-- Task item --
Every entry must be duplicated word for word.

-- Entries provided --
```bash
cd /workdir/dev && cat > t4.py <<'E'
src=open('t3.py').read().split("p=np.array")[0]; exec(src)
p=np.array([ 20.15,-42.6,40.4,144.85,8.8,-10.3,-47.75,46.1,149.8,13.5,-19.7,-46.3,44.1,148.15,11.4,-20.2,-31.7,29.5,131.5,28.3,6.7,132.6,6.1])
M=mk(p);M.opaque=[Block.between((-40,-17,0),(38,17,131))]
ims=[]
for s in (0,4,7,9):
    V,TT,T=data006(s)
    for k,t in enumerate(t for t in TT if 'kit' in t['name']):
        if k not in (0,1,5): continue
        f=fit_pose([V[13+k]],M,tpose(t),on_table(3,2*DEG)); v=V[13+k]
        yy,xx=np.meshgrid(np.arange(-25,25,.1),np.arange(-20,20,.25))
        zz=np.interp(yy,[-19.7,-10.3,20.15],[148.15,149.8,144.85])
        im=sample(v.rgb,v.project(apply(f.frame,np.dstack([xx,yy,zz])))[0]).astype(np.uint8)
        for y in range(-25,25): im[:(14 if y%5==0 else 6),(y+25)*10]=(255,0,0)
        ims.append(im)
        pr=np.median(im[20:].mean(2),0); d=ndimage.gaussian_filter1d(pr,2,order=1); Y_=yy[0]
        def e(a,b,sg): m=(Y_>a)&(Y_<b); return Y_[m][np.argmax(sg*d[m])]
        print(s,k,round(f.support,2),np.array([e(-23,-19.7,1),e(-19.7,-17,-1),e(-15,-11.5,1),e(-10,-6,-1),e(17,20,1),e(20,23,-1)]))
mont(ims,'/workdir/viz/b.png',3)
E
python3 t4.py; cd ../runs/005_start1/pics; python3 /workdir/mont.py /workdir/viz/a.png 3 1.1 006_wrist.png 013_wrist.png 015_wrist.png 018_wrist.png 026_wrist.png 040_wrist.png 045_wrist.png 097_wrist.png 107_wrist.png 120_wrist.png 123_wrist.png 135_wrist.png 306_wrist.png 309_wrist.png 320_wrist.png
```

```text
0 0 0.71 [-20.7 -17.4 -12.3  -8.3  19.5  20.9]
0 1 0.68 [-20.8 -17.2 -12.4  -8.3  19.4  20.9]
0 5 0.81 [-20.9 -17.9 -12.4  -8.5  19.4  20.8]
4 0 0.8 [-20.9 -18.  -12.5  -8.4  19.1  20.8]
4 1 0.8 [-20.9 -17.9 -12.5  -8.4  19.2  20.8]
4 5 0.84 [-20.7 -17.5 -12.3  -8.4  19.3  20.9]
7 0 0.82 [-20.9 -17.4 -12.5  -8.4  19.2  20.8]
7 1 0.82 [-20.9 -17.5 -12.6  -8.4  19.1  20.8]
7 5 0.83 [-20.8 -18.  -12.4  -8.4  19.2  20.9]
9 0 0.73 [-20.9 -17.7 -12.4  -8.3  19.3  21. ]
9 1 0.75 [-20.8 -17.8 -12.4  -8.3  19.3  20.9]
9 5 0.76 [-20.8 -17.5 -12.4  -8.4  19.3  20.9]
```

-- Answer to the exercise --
```bash
cd /workdir/dev && cat > t4.py <<'E'
src=open('t3.py').read().split("p=np.array")[0]; exec(src)
p=np.array([ 20.15,-42.6,40.4,144.85,8.8,-10.3,-47.75,46.1,149.8,13.5,-19.7,-46.3,44.1,148.15,11.4,-20.2,-31.7,29.5,131.5,28.3,6.7,132.6,6.1])
M=mk(p);M.opaque=[Block.between((-40,-17,0),(38,17,131))]
ims=[]
for s in (0,4,7,9):
    V,TT,T=data006(s)
    for k,t in enumerate(t for t in TT if 'kit' in t['name']):
        if k not in (0,1,5): continue
        f=fit_pose([V[13+k]],M,tpose(t),on_table(3,2*DEG)); v=V[13+k]
        yy,xx=np.meshgrid(np.arange(-25,25,.1),np.arange(-20,20,.25))
        zz=np.interp(yy,[-19.7,-10.3,20.15],[148.15,149.8,144.85])
        im=sample(v.rgb,v.project(apply(f.frame,np.dstack([xx,yy,zz])))[0]).astype(np.uint8)
        for y in range(-25,25): im[:(14 if y%5==0 else 6),(y+25)*10]=(255,0,0)
        ims.append(im)
        pr=np.median(im[20:].mean(2),0); d=ndimage.gaussian_filter1d(pr,2,order=1); Y_=yy[0]
        def e(a,b,sg): m=(Y_>a)&(Y_<b); return Y_[m][np.argmax(sg*d[m])]
        print(s,k,round(f.support,2),np.array([e(-23,-19.7,1),e(-19.7,-17,-1),e(-15,-11.5,1),e(-10,-6,-1),e(17,20,1),e(20,23,-1)]))
mont(ims,'/workdir/viz/b.png',3)
E
python3 t4.py; cd ../runs/005_start1/pics; python3 /workdir/mont.py /workdir/viz/a.png 3 1.1 006_wrist.png 013_wrist.png 015_wrist.png 018_wrist.png 026_wrist.png 040_wrist.png 045_wrist.png 097_wrist.png 107_wrist.png 120_wrist.png 123_wrist.png 135_wrist.png 306_wrist.png 309_wrist.png 320_wrist.png
```

```text
0 0 0.71 [-20.7 -17.4 -12.3  -8.3  19.5  20.9]
0 1 0.68 [-20.8 -17.2 -12.4  -8.3  19.4  20.9]
0 5 0.81 [-20.9 -17.9 -12.4  -8.5  19.4  20.8]
4 0 0.8 [-20.9 -18.  -12.5  -8.4  19.1  20.8]
4 1 0.8 [-20.9 -17.9 -12.5  -8.4  19.2  20.8]
4 5 0.84 [-20.7 -17.5 -12.3  -8.4  19.3  20.9]
7 0 0.82 [-20.9 -17.4 -12.5  -8.4  19.2  20.8]
7 1 0.82 [-20.9 -17.5 -12.6  -8.4  19.1  20.8]
7 5 0.83 [-20.8 -18.  -12.4  -8.4  19.2  20.9]
9 0 0.73 [-20.9 -17.7 -12.4  -8.3  19.3  21. ]
9 1 0.75 [-20.8 -17.8 -12.4  -8.3  19.3  20.9]
9 5 0.76 [-20.8 -17.5 -12.4  -8.4  19.3  20.9]
```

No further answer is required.